HomeAll postsPanning for gold in the muddy creek of life

Panning for gold in the muddy creek of life

Panning for gold in the muddy creek of life

by Nalini Haynes

Life’s a bitch then you die, or so the coffee mug caption said when I started work in the Australian Taxation Office a couple of lifetimes ago. Since then, in yet another incarnation of my weird and wonderful life, I qualified as a counsellor including studying Narrative Therapy under Michael White at the Dulwich Centre in Adelaide. I particularly like Michael’s take on life and relationships: he says our identities are built from shared stories. These can be shared stories of loss and abuse and negativity, but it is possible to renovate the most negative story, to pan for gold, to find flecks of gold, tiny nuggets of gold in the muddy creek-bed of life, to help reframe people’s identities in creative and constructive ways. This can mean finding that primary school teacher who had faith in you, seeking out that friend who cheered you on but has since moved away, actively seeking out the great and good in your life to turn the ashes into a beautiful garden.

I’ve had a shit week. Supanova was good although exhausting and the IMAX event (that I still need to write up) was interesting and enjoyable, but my week at university was the same old crap where they want more meetings while refusing to take simple steps like providing large print on paper for copyediting and manuscript assessments. Guess what I’ve been focusing on? This endless treadmill, the lack of progress, the fear that I’ll fail.

An analogy for lifeSince Supanova and Tuesday’s IMAX event, more gold has been revealed in my pan. Friends have been supportive in social media. And one day, when I was feeling particularly depressed, I stood in the kitchen waiting for breakfast to finish cooking and I looked out the window to see this yellow flower, the first flower on this bush in my garden. It lightened my mood, shining like a light at the end of the tunnel into my broken heart. This flower reminded me how I enjoy the simple things in life, I appreciate the ‘free’ things in life. This flower reminded me to look to the friendships I’m building in this city that has felt so alien and isolating, look to the friendships. This flower reminded me of other good things that I should focus on instead of focusing on the crap.
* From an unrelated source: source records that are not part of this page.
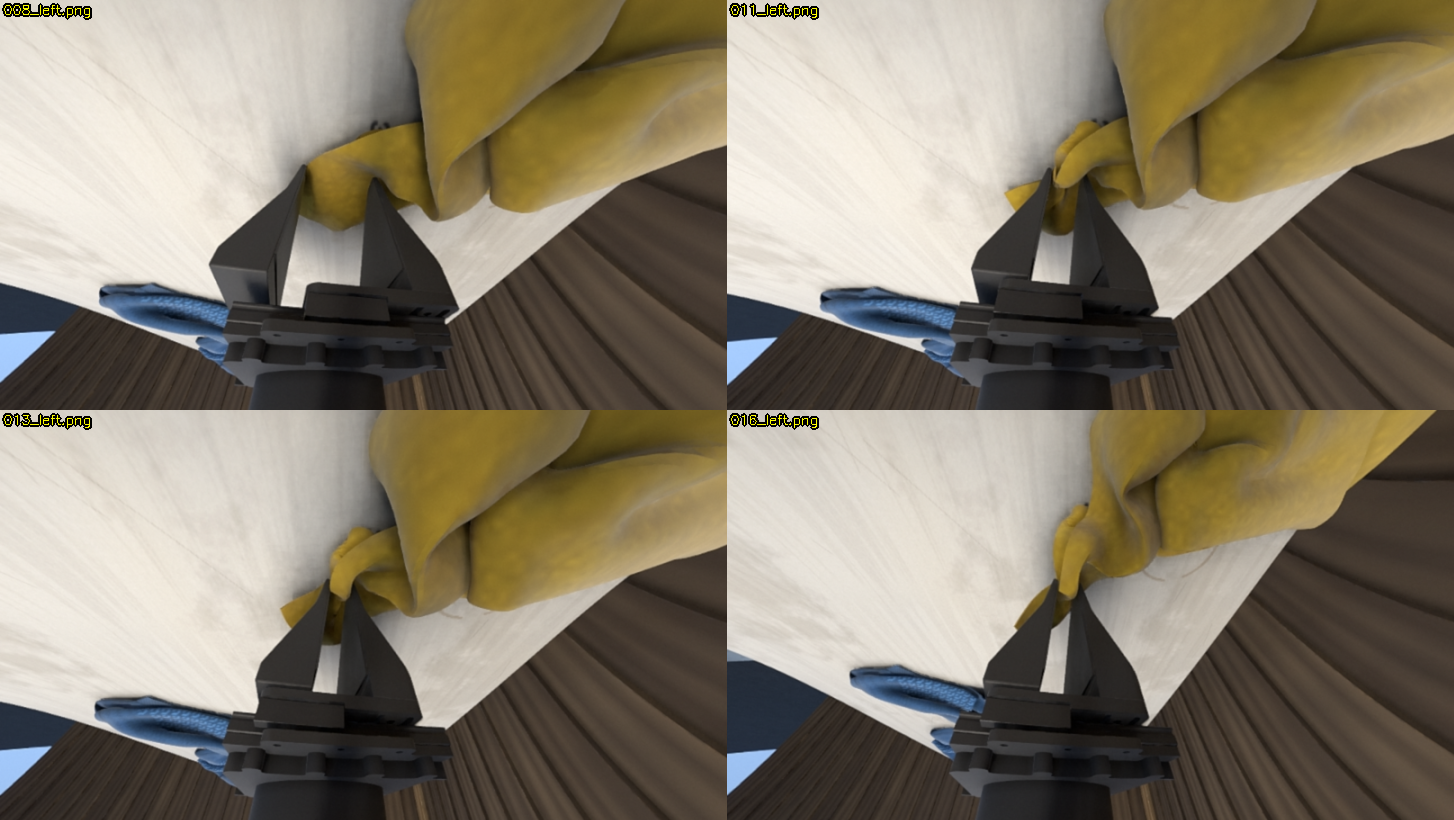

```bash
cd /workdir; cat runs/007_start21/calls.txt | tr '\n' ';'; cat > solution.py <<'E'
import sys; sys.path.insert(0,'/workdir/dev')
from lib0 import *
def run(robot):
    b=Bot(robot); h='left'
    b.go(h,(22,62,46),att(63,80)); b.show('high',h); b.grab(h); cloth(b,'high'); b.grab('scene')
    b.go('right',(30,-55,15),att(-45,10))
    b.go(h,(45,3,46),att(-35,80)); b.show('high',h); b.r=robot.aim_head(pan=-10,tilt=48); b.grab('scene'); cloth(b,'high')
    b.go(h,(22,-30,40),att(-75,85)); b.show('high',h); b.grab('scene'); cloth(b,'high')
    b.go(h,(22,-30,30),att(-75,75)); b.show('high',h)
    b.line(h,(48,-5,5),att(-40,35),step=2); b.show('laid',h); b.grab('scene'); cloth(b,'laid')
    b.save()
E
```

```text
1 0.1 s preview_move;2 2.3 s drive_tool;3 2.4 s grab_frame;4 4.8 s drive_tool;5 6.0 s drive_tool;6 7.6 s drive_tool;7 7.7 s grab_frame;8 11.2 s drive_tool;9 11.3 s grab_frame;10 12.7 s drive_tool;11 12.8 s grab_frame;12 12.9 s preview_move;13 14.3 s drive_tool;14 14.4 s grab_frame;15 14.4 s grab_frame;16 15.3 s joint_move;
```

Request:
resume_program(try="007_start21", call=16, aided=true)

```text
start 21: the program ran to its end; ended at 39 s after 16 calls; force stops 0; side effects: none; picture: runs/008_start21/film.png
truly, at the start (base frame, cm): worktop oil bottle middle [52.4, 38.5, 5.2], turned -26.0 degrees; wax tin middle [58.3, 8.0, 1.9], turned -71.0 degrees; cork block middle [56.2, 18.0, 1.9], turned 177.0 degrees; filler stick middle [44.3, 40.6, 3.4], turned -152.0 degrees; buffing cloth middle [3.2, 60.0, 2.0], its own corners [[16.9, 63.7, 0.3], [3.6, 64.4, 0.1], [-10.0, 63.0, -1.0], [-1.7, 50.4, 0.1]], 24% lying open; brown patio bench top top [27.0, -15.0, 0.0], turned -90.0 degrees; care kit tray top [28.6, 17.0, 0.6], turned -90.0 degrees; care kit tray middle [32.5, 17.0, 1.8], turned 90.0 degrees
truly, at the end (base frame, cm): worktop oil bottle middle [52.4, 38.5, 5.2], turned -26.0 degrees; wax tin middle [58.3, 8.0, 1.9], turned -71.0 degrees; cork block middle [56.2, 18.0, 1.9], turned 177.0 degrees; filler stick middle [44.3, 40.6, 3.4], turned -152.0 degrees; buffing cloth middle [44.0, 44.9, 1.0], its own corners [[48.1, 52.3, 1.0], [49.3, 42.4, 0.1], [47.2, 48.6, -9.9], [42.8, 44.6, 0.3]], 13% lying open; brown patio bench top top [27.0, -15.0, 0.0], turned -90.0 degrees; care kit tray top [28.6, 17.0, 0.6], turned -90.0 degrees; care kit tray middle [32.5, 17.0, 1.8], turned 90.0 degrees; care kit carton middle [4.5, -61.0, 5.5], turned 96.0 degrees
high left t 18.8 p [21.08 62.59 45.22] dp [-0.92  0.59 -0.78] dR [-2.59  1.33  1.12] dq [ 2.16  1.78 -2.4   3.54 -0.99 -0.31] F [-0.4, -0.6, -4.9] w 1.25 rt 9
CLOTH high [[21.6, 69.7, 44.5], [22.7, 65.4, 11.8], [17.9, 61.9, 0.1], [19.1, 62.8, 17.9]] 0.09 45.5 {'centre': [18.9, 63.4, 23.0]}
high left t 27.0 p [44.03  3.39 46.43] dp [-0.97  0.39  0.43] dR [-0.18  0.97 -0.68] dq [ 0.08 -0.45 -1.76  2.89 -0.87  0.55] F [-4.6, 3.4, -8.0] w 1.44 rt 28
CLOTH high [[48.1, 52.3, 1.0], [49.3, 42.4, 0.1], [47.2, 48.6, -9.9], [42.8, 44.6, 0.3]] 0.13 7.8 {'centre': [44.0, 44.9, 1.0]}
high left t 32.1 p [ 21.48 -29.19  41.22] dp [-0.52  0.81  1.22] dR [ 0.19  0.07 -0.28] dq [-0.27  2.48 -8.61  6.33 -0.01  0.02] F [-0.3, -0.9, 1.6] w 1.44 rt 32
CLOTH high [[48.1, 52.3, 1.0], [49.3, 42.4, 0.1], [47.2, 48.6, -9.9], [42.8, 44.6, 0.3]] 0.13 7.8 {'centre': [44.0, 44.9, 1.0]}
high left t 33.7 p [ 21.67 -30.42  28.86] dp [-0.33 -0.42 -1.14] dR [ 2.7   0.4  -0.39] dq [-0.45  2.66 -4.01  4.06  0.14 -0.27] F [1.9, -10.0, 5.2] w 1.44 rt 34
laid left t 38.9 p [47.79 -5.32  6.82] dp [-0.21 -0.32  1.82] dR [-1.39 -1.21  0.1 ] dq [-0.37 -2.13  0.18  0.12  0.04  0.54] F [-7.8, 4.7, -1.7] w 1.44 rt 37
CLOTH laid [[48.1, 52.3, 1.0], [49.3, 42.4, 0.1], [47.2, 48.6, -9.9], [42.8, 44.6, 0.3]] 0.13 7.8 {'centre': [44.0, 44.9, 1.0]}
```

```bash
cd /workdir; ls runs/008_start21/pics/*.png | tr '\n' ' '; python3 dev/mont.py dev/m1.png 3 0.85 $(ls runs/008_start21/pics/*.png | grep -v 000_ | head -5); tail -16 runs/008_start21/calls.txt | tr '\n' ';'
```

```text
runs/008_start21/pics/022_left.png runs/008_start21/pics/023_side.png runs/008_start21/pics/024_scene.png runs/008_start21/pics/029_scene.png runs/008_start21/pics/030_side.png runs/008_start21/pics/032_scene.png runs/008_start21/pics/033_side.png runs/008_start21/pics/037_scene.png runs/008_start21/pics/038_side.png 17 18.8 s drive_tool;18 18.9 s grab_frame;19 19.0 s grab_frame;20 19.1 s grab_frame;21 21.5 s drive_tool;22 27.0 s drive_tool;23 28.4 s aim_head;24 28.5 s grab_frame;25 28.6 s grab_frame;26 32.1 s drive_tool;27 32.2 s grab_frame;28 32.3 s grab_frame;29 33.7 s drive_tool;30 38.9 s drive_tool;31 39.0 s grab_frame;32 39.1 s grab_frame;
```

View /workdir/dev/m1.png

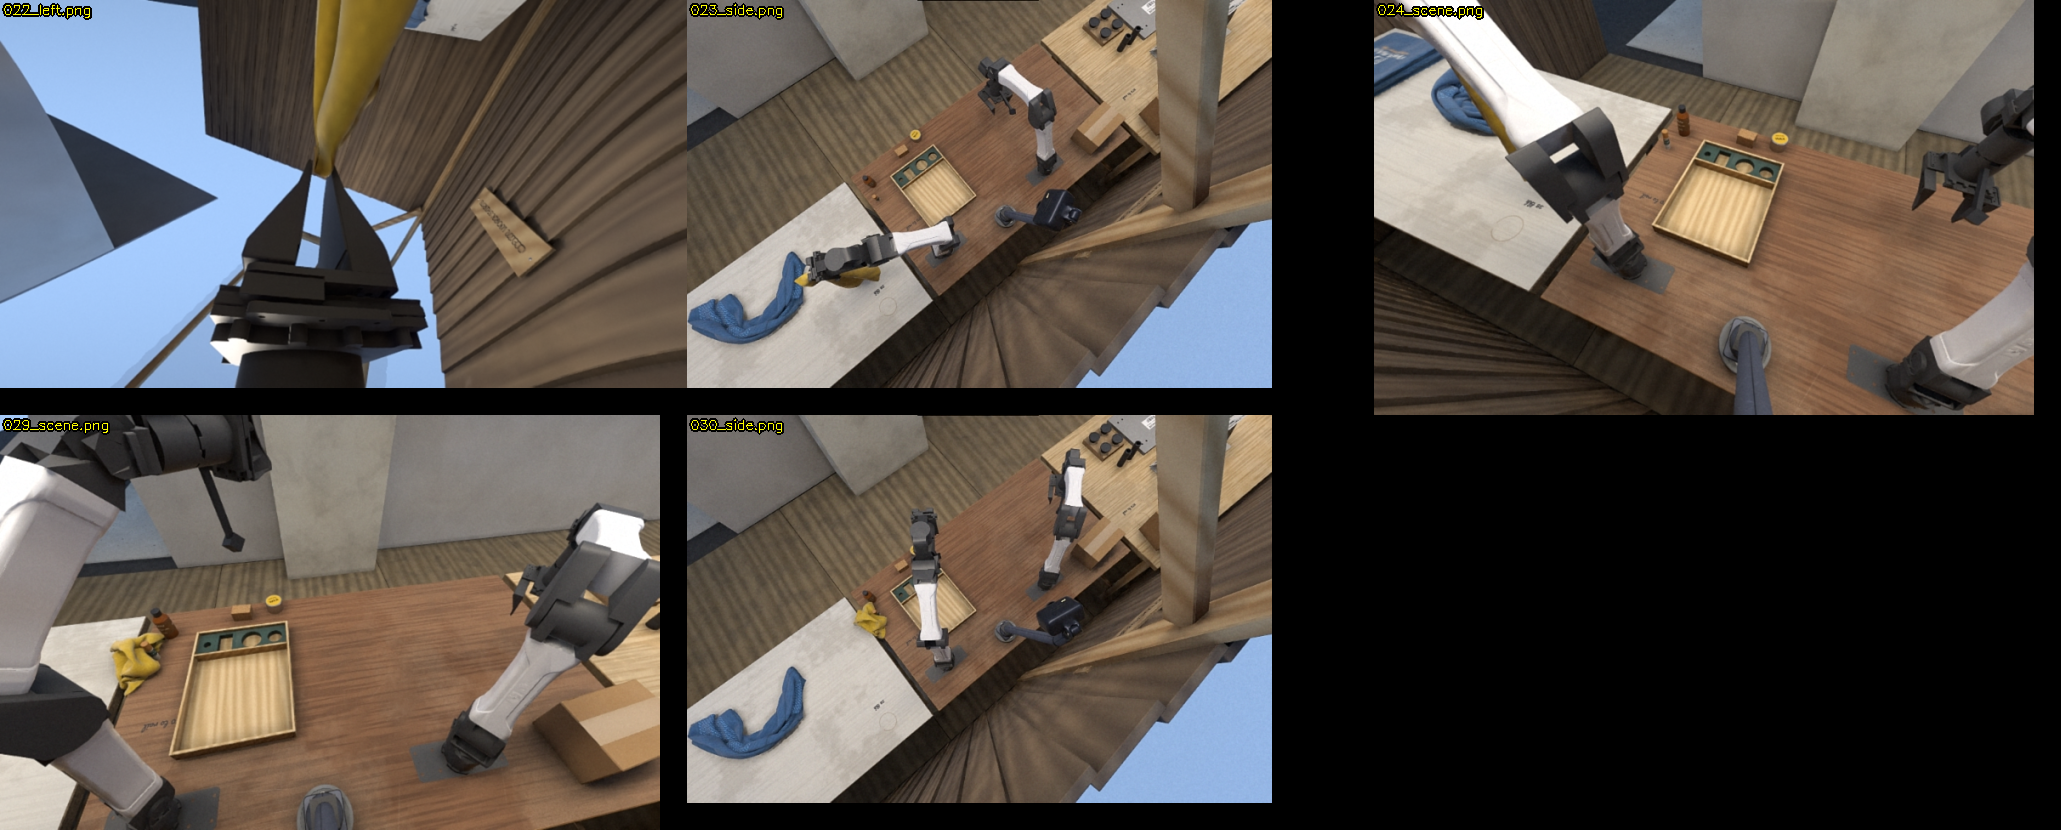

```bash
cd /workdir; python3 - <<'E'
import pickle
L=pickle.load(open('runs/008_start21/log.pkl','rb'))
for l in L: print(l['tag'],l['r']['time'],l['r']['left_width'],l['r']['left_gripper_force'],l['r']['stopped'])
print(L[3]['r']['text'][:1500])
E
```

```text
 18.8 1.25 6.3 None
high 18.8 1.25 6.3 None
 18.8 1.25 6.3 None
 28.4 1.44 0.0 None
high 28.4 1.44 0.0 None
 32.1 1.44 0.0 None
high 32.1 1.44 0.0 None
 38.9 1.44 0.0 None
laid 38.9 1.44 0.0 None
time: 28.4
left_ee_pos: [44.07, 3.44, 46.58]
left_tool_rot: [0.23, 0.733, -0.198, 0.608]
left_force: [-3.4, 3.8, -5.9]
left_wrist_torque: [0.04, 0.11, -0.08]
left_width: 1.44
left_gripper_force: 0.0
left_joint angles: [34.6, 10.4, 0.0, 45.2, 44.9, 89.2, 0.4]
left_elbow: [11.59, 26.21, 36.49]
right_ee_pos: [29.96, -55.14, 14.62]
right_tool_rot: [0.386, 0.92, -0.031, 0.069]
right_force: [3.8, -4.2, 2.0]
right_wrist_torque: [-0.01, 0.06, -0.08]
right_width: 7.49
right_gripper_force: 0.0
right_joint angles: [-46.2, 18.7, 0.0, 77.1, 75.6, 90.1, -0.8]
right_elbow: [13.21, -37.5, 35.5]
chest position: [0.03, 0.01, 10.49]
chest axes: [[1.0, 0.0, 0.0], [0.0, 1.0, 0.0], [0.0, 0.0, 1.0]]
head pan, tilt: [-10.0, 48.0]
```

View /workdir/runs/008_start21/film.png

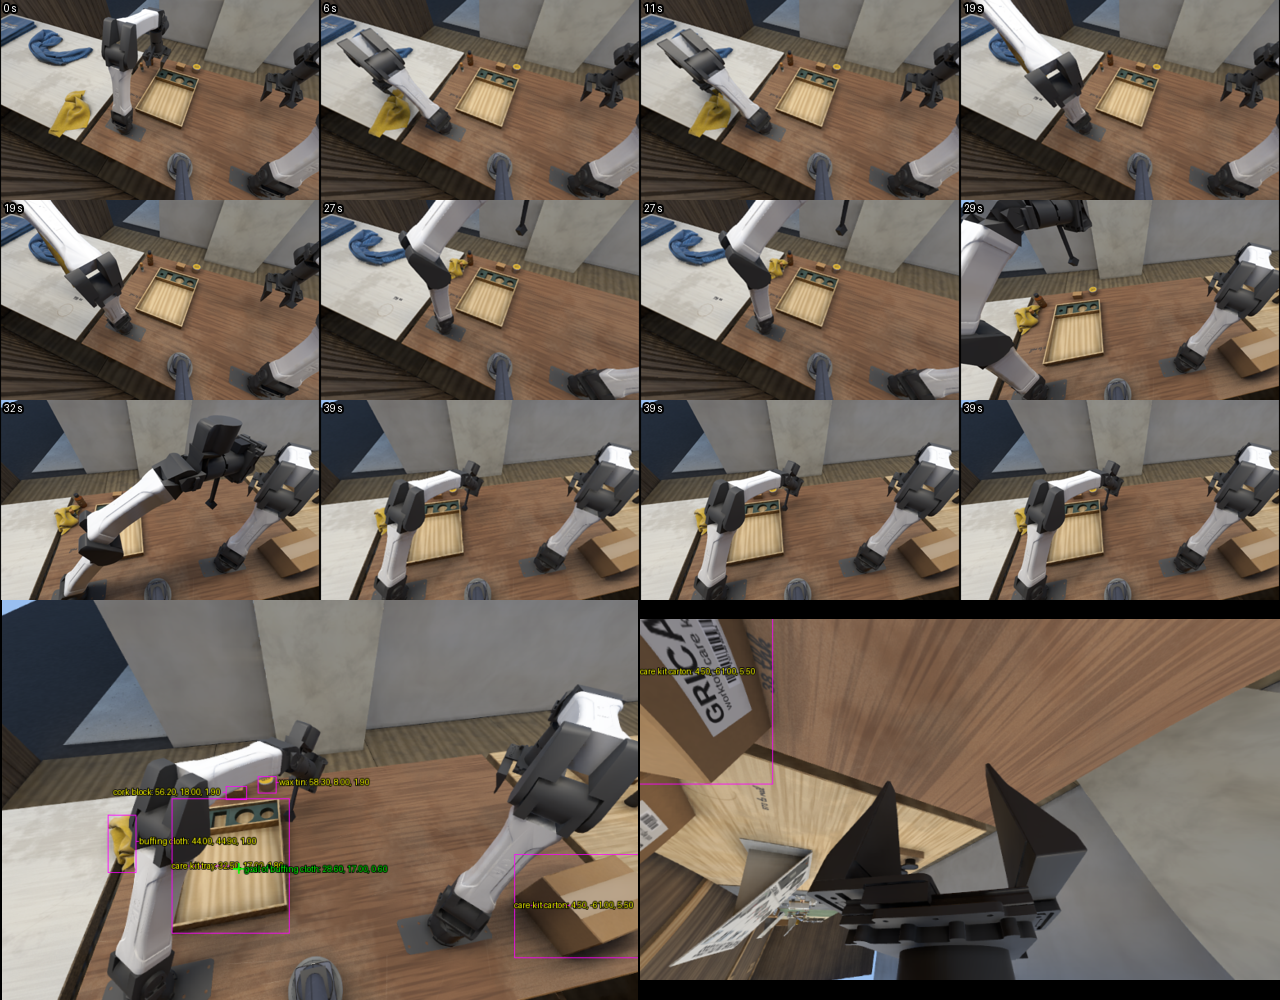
So often in my life there has been long gaps between good things happening. These have been the times of many tears and much sadness, the times when it’s extremely difficult to find anything good or hopeful in life. The times when refusal of disability access at university feels like it’s the end of the world. Times like this week, with Supanova followed by IMAX surrounded with encouragement from friends on social media, THESE ARE TIMES WHEN I SHOULD BE ENCOURAGED AND OF GOOD CHEER.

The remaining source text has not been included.